Clinicians generally aren’t seeking improved communication technology interfaces. They’re after things that don’t impede the flow of patient care.
I was treating this at the UX design stage of a wearable healthcare comms platform. The system offered hands-free access to comms, alerts, and the real-time coordination of care teams. It seemed like a technology issue, but the design focused on workflows.
As I observed clinicians more, a principle of unobtrusive technology was reinforcing itself. Minimalism wasn’t just a design principle. It was a necessity.
The Myth of Visible UX in Healthcare
Many products on the market are made to attract attention. This attention can be due to several attributes, including smooth animated interactions.
Healthcare operates differently.
Doctors and nurses don’t have the luxury of appreciating the beauty of an interface. Their focus needs to be on the patient. Any wasted time due to an interface requiring an extra tap or hurdle is time taken from a patient. There is one thing I’ve remembered from this project. The best thing to say about healthcare solutions is that they are boring. It’s an indicator that no one is ever talking about the interface.
Why Interface Overhead Matters
Healthcare workers are required to be multifaceted.
For example, a nurse might be responding to an alert, working with another department, and monitoring another patient – and sometimes these things are all happening simultaneously. Delays can cost important moments.
This phenomenon helped us with one of our questions:
What information is useful at this specific moment?
We used our findings to inform several aspects of our research, including, but not limited to, alert prioritization and context. Data should be limited to what is most helpful, and we assumed our target audience to be the healthcare community based on this principle. It sounds pretty straightforward. We quickly learned that simplifying assumed “normal” behaviors was the most helpful thing we could do. Designing with healthcare contexts in mind quickly became the focal point of our workflow. The principle was easy to communicate, but very challenging to implement.
Designing Communication That Stays Out of the Way
Modern communications systems tend to become overloaded with information.
If every request is treated as a priority, soon none will be.
We established ‘working communication’ systems to avoid continuous disruption to employee focus. Notifications had to express varying levels of urgency. Employees had to quickly interpret status updates and readily identify and understand the urgency of communication escalation.

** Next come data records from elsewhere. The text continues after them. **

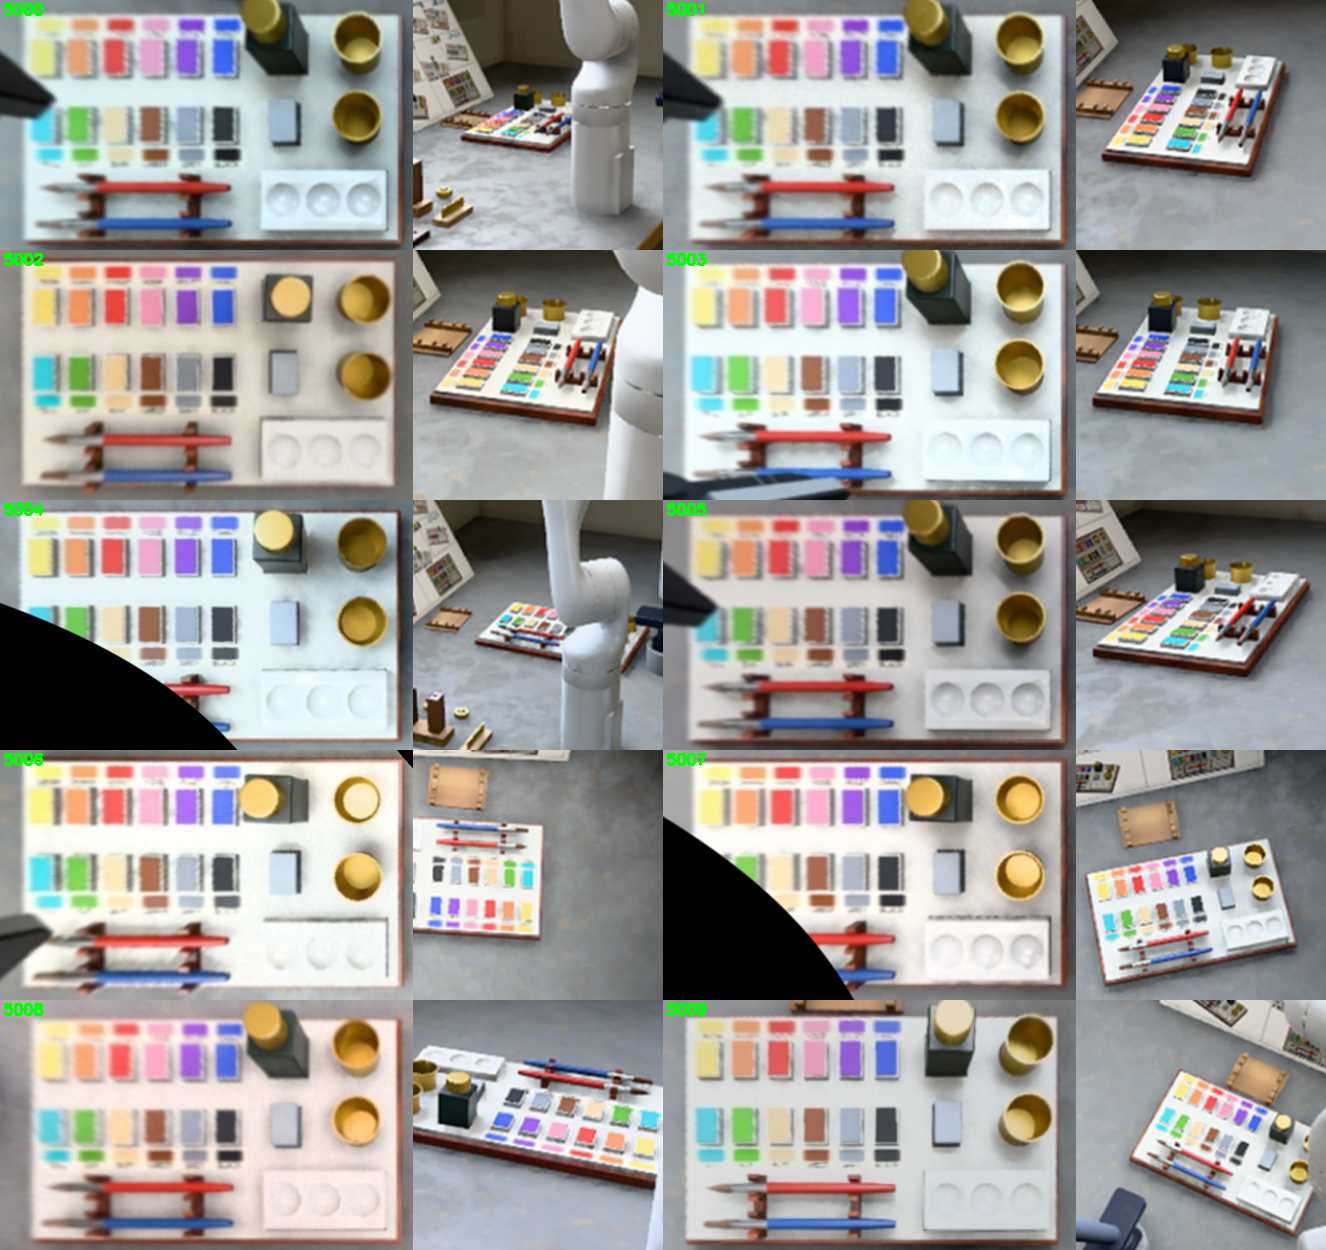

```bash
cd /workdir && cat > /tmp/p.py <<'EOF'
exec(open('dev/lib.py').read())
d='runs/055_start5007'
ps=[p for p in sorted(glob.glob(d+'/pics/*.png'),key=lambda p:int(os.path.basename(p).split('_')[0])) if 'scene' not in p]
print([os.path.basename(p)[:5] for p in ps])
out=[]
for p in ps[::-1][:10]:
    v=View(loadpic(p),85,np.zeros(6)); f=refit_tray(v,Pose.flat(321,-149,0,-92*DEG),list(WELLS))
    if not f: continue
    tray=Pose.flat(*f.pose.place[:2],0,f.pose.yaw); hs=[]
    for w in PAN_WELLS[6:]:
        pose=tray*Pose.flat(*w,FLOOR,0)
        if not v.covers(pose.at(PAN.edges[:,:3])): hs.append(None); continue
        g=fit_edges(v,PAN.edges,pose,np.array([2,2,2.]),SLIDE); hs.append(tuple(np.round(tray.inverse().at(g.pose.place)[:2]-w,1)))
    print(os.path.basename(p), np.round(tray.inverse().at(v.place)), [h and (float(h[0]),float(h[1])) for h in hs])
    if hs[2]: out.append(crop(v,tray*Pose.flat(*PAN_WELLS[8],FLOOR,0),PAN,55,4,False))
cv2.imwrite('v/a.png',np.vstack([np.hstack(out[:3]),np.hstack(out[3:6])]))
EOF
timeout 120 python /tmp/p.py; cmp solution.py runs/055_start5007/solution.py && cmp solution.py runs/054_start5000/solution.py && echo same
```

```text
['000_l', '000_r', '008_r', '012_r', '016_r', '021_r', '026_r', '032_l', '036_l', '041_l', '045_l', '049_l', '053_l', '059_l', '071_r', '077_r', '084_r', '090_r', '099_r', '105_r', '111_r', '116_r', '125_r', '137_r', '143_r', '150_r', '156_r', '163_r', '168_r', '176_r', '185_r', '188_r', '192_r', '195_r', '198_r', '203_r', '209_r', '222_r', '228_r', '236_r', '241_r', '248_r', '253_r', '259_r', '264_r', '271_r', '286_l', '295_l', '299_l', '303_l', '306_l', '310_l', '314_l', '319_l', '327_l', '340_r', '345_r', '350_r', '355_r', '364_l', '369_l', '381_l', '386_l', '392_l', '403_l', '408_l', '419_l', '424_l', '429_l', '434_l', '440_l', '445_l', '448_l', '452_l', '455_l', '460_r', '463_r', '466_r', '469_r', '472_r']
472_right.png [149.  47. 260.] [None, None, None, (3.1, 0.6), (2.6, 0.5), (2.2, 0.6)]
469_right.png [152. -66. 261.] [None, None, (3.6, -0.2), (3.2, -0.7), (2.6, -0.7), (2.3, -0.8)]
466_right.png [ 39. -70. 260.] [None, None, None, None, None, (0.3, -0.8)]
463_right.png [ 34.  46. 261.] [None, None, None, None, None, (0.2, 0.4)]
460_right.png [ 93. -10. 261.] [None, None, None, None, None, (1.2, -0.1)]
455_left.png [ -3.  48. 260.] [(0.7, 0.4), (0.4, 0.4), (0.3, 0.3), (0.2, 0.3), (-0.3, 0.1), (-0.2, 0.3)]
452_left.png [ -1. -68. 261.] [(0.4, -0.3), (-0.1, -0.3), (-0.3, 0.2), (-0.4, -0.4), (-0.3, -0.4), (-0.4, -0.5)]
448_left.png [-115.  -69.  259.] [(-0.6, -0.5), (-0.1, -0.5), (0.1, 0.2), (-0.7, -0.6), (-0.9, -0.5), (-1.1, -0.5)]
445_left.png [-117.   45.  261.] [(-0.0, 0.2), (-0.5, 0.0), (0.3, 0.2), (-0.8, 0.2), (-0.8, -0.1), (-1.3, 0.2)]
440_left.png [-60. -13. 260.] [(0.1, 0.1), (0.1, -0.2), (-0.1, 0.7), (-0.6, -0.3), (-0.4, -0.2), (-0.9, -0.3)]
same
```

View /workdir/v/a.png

Interestingly, the following user requested improvements, which were positively received and appreciated the most, were exactly the things the users didn’t really perceive:
- More streamlined processes with reduced confirmation requests
- Navigational improvements
- Improved escalation with reduced need for direct confirmation requests
Memorable interactions were never the intention. The focus was, and continues to be, on ensuring a seamless communication experience, with less disruption and friction to the user.
When Backend Systems Become UX
This project taught me a lesson that goes beyond screen design.

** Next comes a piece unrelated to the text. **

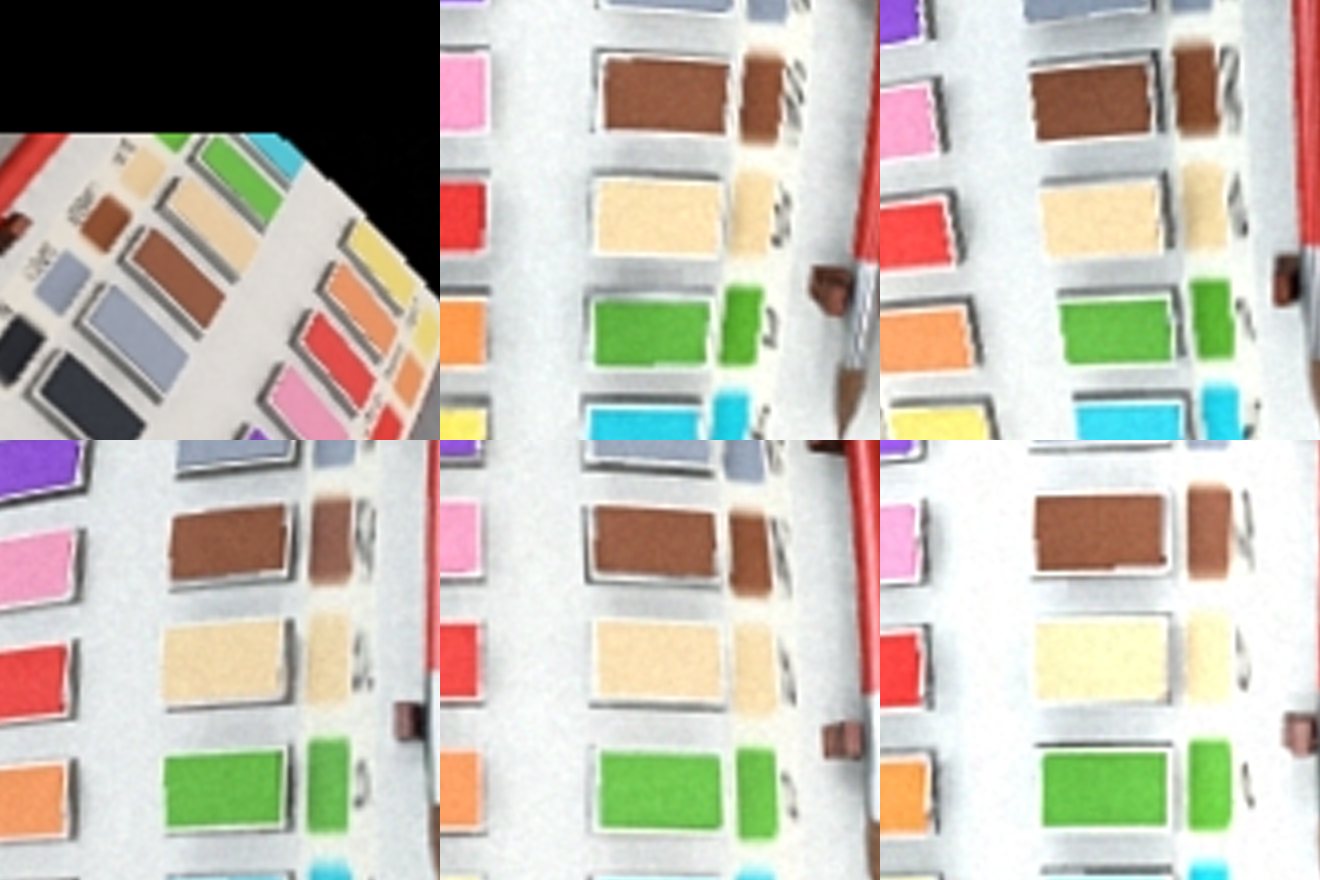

The product’s impacts on daily life came from how we designed notification timing, routing, logic, escalation rules, and workflow prioritization.
As designers, we focus on interfaces. We learned that the most important aspects of UX design occur before a screen is visible.
In many respects, the backend became the experience. The system felt seamless and easy to understand when all the needed information arrived to the right people at the right time and when it didn’t, no amount of visual design could help.
The Best UX Is Barely Noticed
The best feedback we received was not about our colors, design, or layout.
People said:
“It just worked.”
“Communication became faster.”
“I didn’t have to think about it.”
The platform created clear improvements, including:
- 32% fewer steps to complete common communication tasks
- 27% less time to complete response to urgent tasks and alerts
- Increased ease to access important tasks
- Improved support for multitasking within active clinical workflows
Most significantly, coordination among the care teams became easier. Conversations happened in a timelier manner. Alerts were received by the right people in a more optimal timeframe. Clinicians, overall, had to spend less time managing the system.
One thing this project altered for me was the assumption that UX consists of great and memorable experiences.
Since this project, I realized that some of the best experiences actually consist of the ones that people hardly notice at all.
In particular, in the healthcare field, technology is most effective when it’s unobtrusive and supports the work rather than pulling focus.
To me, this is what invisible UX stands for.